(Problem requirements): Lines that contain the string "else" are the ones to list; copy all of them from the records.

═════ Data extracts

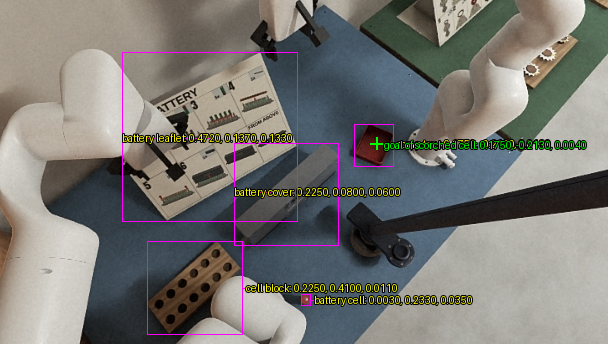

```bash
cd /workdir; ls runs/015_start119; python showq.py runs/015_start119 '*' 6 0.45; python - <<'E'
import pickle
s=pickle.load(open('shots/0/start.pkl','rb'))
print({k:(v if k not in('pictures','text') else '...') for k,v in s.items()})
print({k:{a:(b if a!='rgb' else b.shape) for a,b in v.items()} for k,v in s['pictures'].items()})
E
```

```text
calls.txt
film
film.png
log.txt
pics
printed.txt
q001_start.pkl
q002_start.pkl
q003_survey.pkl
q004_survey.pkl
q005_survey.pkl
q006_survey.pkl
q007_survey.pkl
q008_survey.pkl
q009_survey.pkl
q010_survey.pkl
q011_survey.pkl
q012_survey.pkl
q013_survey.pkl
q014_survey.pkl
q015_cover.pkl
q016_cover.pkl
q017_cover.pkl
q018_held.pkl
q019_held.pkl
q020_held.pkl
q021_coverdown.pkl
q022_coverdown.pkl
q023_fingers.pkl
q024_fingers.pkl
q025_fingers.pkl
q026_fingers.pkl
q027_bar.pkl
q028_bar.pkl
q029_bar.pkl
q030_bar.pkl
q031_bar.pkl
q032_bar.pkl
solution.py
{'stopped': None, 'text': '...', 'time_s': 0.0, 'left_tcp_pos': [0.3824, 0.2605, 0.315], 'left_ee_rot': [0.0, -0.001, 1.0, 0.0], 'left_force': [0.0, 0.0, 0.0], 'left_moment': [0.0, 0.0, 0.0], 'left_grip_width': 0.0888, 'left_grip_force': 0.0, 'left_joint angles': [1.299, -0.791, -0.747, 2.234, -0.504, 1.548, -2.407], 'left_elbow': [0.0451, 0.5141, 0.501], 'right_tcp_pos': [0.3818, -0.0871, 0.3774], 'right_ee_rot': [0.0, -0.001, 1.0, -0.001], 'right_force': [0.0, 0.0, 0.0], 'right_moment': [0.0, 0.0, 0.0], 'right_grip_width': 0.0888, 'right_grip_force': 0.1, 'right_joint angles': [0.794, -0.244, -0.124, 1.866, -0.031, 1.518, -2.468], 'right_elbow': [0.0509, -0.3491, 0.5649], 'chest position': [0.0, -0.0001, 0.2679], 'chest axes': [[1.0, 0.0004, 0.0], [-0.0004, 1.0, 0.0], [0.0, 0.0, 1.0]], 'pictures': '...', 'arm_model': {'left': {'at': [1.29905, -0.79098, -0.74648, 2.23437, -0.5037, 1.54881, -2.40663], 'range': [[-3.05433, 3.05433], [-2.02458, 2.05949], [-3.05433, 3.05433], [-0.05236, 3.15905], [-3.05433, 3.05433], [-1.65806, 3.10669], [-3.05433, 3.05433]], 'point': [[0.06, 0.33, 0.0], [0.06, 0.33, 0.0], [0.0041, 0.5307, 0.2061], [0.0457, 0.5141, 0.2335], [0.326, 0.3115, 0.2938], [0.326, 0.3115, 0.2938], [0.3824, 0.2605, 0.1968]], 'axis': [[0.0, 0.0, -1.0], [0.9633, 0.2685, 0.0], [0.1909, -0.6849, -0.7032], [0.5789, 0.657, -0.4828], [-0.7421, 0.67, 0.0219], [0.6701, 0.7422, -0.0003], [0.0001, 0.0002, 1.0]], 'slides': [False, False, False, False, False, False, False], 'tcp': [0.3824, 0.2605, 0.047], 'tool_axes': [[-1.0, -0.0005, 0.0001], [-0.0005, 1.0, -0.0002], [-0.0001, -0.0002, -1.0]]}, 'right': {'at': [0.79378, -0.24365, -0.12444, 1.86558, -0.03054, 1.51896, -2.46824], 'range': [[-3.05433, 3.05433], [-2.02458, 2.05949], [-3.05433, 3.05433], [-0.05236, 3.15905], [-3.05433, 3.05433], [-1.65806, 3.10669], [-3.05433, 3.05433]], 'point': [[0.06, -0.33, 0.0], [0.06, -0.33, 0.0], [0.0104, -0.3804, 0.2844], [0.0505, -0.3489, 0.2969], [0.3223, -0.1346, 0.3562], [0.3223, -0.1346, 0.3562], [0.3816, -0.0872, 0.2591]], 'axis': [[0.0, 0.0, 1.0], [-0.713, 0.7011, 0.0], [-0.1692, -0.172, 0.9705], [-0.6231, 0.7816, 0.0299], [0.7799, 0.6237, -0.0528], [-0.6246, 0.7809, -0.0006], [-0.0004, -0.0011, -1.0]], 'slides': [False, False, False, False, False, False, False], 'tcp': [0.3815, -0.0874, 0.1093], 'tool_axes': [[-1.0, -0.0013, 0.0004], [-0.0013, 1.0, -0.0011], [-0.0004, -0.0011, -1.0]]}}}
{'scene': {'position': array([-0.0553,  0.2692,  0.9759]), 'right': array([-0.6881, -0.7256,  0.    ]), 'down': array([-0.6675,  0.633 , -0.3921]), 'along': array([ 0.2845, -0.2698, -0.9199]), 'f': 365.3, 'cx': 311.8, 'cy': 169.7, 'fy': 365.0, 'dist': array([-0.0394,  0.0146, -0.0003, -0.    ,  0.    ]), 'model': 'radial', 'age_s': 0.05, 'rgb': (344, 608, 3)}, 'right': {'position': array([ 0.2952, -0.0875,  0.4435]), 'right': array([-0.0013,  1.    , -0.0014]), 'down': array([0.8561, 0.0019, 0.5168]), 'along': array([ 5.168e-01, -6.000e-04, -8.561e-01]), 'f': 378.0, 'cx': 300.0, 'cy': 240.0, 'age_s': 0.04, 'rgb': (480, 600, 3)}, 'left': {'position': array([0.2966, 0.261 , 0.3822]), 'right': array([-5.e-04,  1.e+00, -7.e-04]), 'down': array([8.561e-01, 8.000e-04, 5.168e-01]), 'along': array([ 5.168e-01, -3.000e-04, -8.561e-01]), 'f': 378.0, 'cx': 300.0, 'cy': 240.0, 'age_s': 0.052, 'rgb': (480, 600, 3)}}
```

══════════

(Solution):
print({k:(v if k not in('pictures','text') else '...') for k,v in s.items()})
print({k:{a:(b if a!='rgb' else b.shape) for a,b in v.items()} for k,v in s['pictures'].items()})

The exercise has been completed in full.